As is typical when we breeze into town for a few days, we stayed downtown (for the most part), on Penn Square.
The night view right outside the hotel, looking up at the Ben Franklin statute on top of city hall, was really cool, but I couldn’t get a good picture.
First day we spent on foot, basically wandering around the neighborhood. The Reading Terminal Market, a huge collection of ethnic food places, was just down the block. It took more than an hour just to work through it, much less decide where to have lunch. We settled on a Cajun place serving gator sausage gumbo. Good stuff!
We also wandered through Chinatown, in which K bought strange, odd, spiky fruit. Yes, we are that kind of tourist.
That night, we dined high style at Morimoto, restaurant of perennial Iron Chef champ Masaharu.
It lives up to the hype. I had the world’s best ramen soup and a kobe beef rice bowl, while K worked through an 8-course tasting menu. Aside from one of the “pallet cleanser” courses (some kind of strawberry and vinegar soda), it was all excellent. So I was told. The restaurant itself has a cool vibe, with subdued neon lights of shifting colors underneath every table. Very conducive to conversation.
We went to Philly a few years ago and managed to avoid one of its more famous attractions – the Philadelphia Museum of Art. It’s a fabulous old building with lots of neat stuff, most of which is arranged in period appropriate rooms. In fact, some of the Asian artifacts are housed in rooms transported from Japan and China. And, of course, that’s where Rocky is.

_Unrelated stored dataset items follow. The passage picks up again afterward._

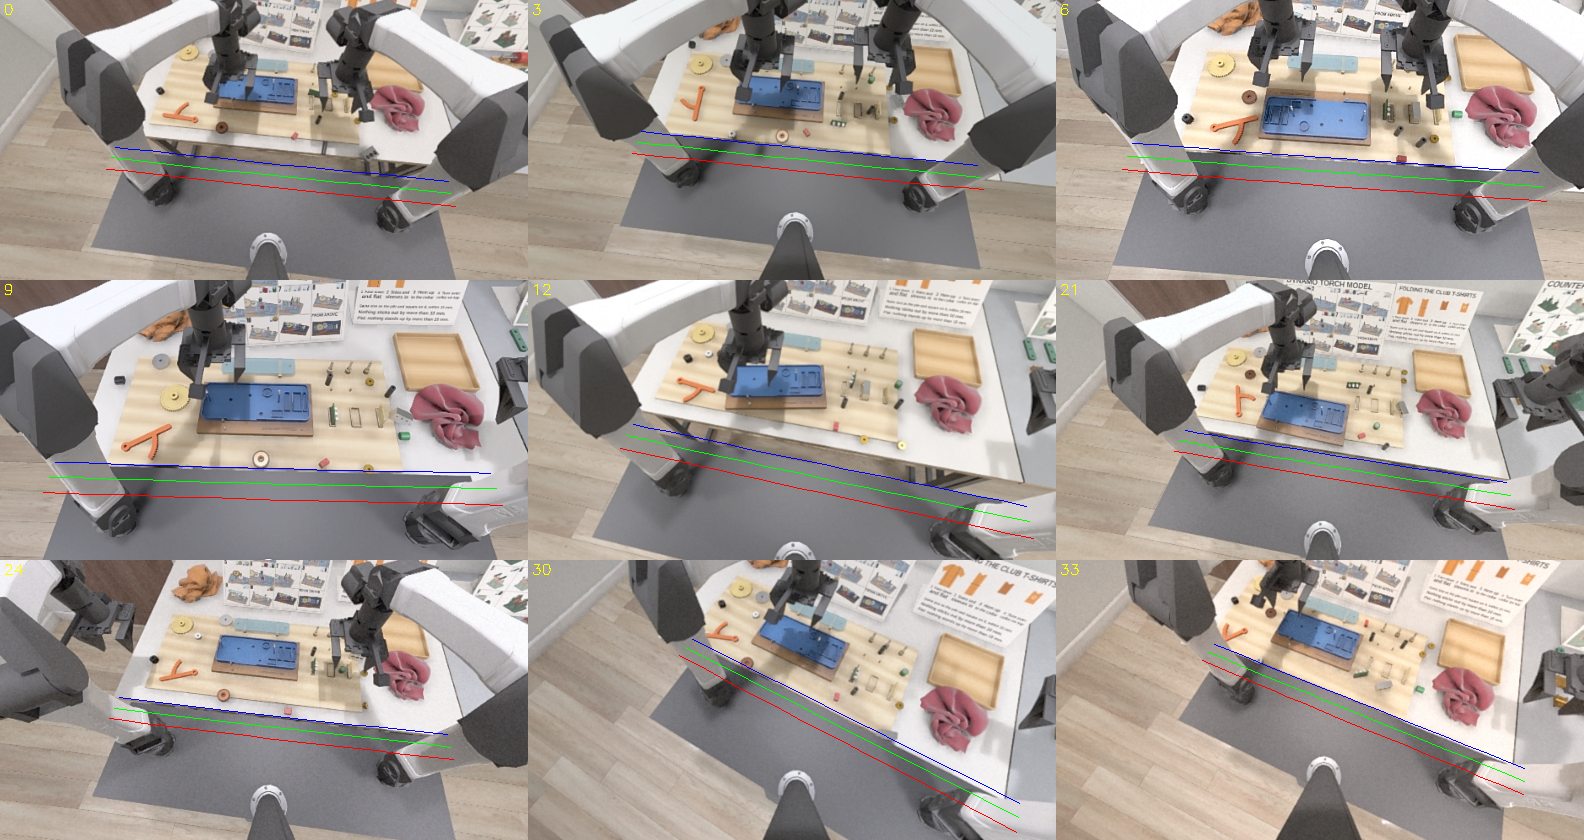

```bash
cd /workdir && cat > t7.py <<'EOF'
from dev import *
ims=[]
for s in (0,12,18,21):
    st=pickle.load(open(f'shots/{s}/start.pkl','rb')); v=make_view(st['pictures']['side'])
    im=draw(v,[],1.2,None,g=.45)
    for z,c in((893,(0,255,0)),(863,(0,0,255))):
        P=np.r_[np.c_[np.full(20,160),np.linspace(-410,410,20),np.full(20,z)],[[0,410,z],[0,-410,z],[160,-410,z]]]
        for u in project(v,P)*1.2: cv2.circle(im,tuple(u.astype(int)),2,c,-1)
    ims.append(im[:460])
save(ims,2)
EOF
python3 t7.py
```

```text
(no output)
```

I wanted to try and check out the relocated Barnes Foundation collection, but it apparently takes an act of Congress to get in. It was outside of the Museum of Art, waiting on a cab, that I spied this abomination.
I hope all the money they’ve made on SUV’s keep Porsche warm at night, since they sold their soul to get there.
That night, it was concert time! The venue, the Theater of the Living Arts, is on South Street, just down the street from Jim’s, one of Philly’s premier cheesesteak venues. So we planned to hit Jims for a bite, then head to the show.
When we arrived, the line at Jim’s was out the door and around the corner. And so we stood. This would be a recurring theme for the evening. To be fair, Jim’s has a system and it works pretty quickly, all things considered. As for the sandwich? To be honest, I wasn’t overly impressed. It was good, don’t get me wrong, but not the revelation I expected.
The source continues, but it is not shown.